Berita Terkini
Trending Tags

Inspiratif! Seorang Guru Sulap Dak Lantai Tiga Jadi Kebun Ketahanan Pangan, Tanam Karakter Siswa Lewat Praktik Nyata

  • account_circle Ega Patria
  • calendar_month Rabu, 5 Agt 2026
  • visibility 73
  • print Cetak

info Atur ukuran teks artikel ini untuk mendapatkan pengalaman membaca terbaik.

Image Not Found
Guru SMKN 2 Ponorogo sulap dak jadi kebun produktif. Foto : Ega-Sinergia

Sinergia | Ponorogo – Pendidikan tidak hanya berbicara tentang nilai akademik. Pembentukan karakter seperti disiplin, tanggung jawab, gotong royong, kepedulian terhadap lingkungan, hingga jiwa kewirausahaan membutuhkan pengalaman langsung yang dapat dirasakan peserta didik.

Semangat tersebut sejalan dengan Program SIKAP (Sekolah Inovatif Ketahanan Pangan) yang digagas Dinas Pendidikan Provinsi Jawa Timur. Program ini mendorong sekolah menghadirkan pembelajaran yang lebih kontekstual melalui pemanfaatan lingkungan sekitar sebagai sarana belajar sekaligus menumbuhkan kesadaran akan pentingnya ketahanan pangan dan pelestarian alam.

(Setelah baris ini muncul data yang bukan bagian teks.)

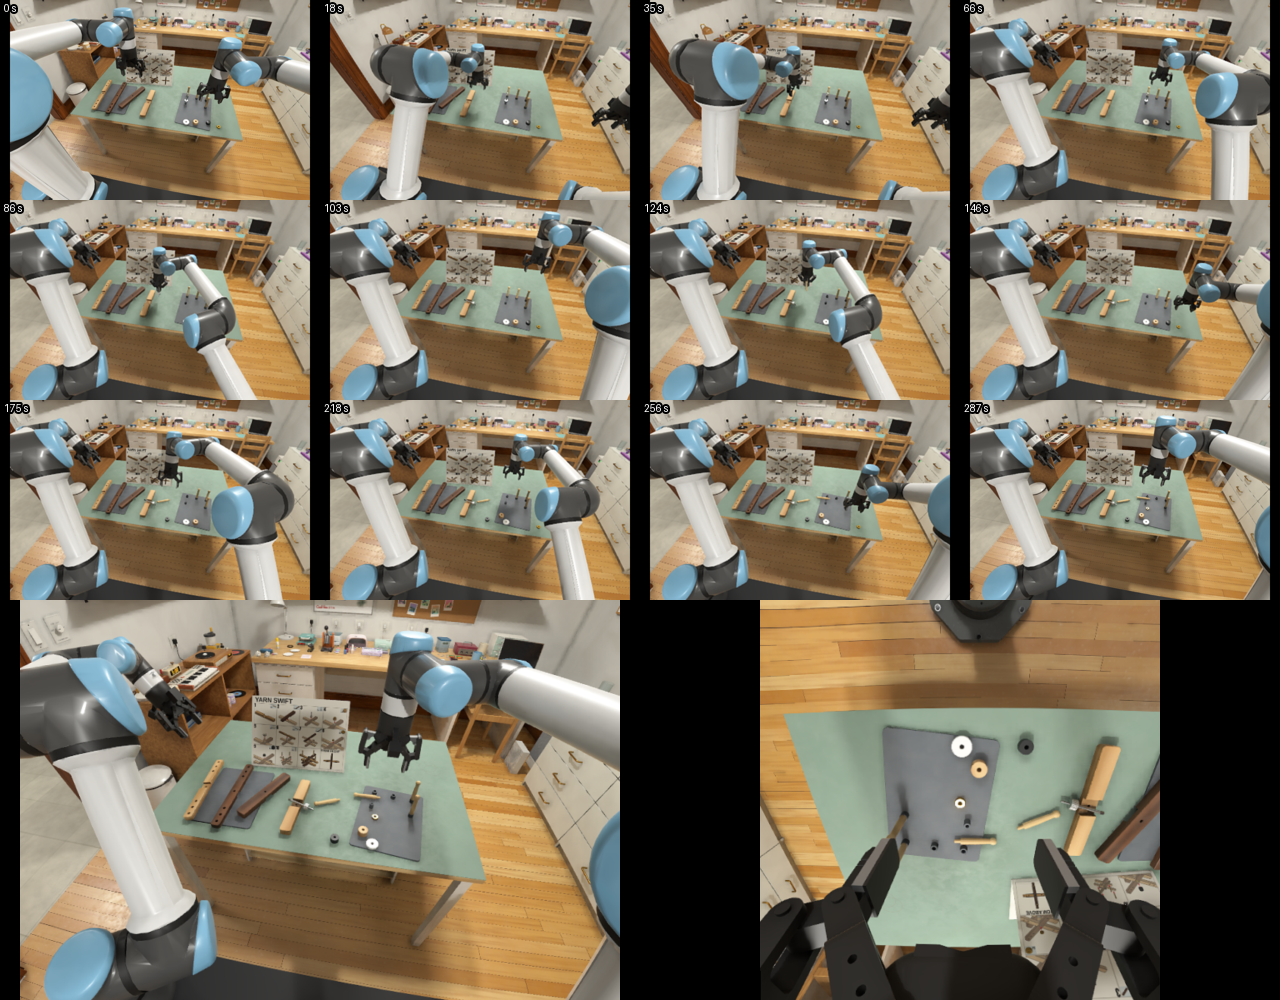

Gagasan itu diwujudkan Tarmin, guru SMK Negeri 2 Ponorogo, dengan cara sederhana namun inspiratif. Ia mengubah area kosong di dak lantai tiga Kost Griya Amanah yang dikelolanya di Jalan Poncowolo, Pakunden, Ponorogo, menjadi kebun produktif yang dimanfaatkan sebagai laboratorium belajar bagi siswa.

Lokasinya yang tidak jauh dari sekolah membuat kebun tersebut mudah dijangkau sebagai tempat praktik di luar ruang kelas. Di atas dak bangunan itu, puluhan tanaman pangan tumbuh subur dalam media tanam yang dibuat dari galon air mineral bekas. Berbagai jenis sayuran seperti sawi, bayam, kangkung, bawang merah, cabai, seledri, terong, hingga aneka tanaman hortikultura lainnya memenuhi area kebun dengan susunan yang rapi.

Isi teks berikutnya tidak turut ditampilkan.